Legatoの店頭に立ってすぐの頃、当時12時開店だった店の看板を押しのけて「殿様商売だな」と開店少し前に入ってこられたお客様。当時5丁目のスタッフが担当していたのでお目にかかるのが初めてだったのですが、以来年に一度いらしてレコードをまとめ買い。いつからか「なにかお勧め頂戴」ということで、選ばせていただいた中からこれとこれとこれ・・・とお求めになられます。

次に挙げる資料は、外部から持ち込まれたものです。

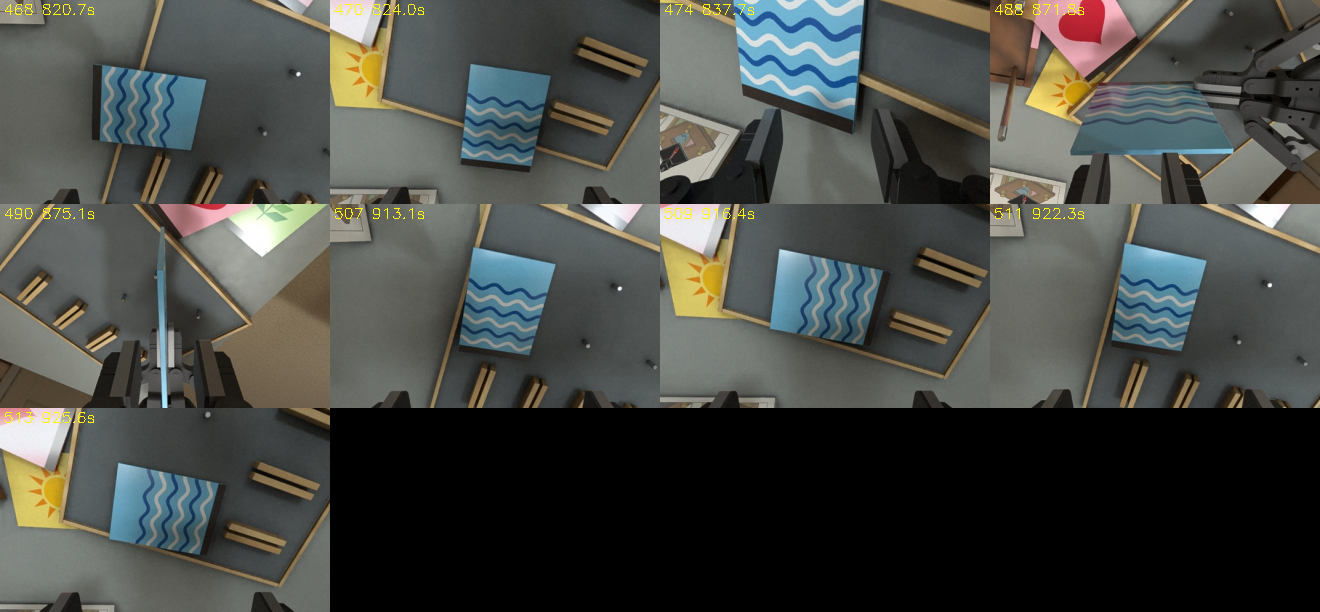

今日はお客様から久々のご来店のお電話をいただいたので、レコード選定。
お題は「楽しいレコードね」とのこと。難しいけれどやりがいのあるお題じゃありませんか。
早速、店内の富士レコード在庫と新品在庫からざっと選んで聴きどころと音チェックを。

10枚くらいとのことだったので、お客様の「楽しい」の幅を考えます。
この路線が「楽しい=OK」ならこの方向でご案内、NGならその路線は全部落選。
そんなこんなで、より分けたのは約30枚。

普通に「楽しい」

JAZZギター、ケニー・バレルのレコードは「スウィングしなけりゃ意味がない」や「ビリーズ・バウンス」が軽快なリズムを刻み、昼夜聴ける落ち着いた楽しいを。
初めて名前を知ったBuck Clayton(バック・クレイトン)はトランぺッター。ベイシー楽団にも在籍していたのだそう。このアルバムはその後の46年に録音したリーダーアルバム。スイングJAZZだから「楽しい」し、趣のある古い録音は昔のラジオを思わせます。が、ただそんな「雰囲気だけ」アルバムじゃないのは奏者ゆえ。
エリントンの「JAZZ PARTY IN STEREO」は、ディジー・ガレスピーまで参加して、まさにパーリー!!これが1959年の盤なので、おそらくモノラルとステレオの両方あったのでしょう。赤い帯で「IN STEREO」とまで入っているものと、モノラル盤はそこの部分が赤く抜けて「JAZZ Party」だけになっていたり、紫の四角で「JAZZ PARTY」の文字を挟んでみたり。名曲ぞろいだし楽しいアルバムだけど以前にもおすすめしたような気もしてきた・・それなら、マーティ・ペイチが編曲と指揮をしたレイ・チャールズとベティ・カーターのスイングありバラードあり幸せな雰囲気で「楽しい」満載のデュエットアルバムがいいかな。
ほか、ディオンヌ・ワーウィックのバカラック・ソング集や、安定のアンディ・ウィリアムズも念のため。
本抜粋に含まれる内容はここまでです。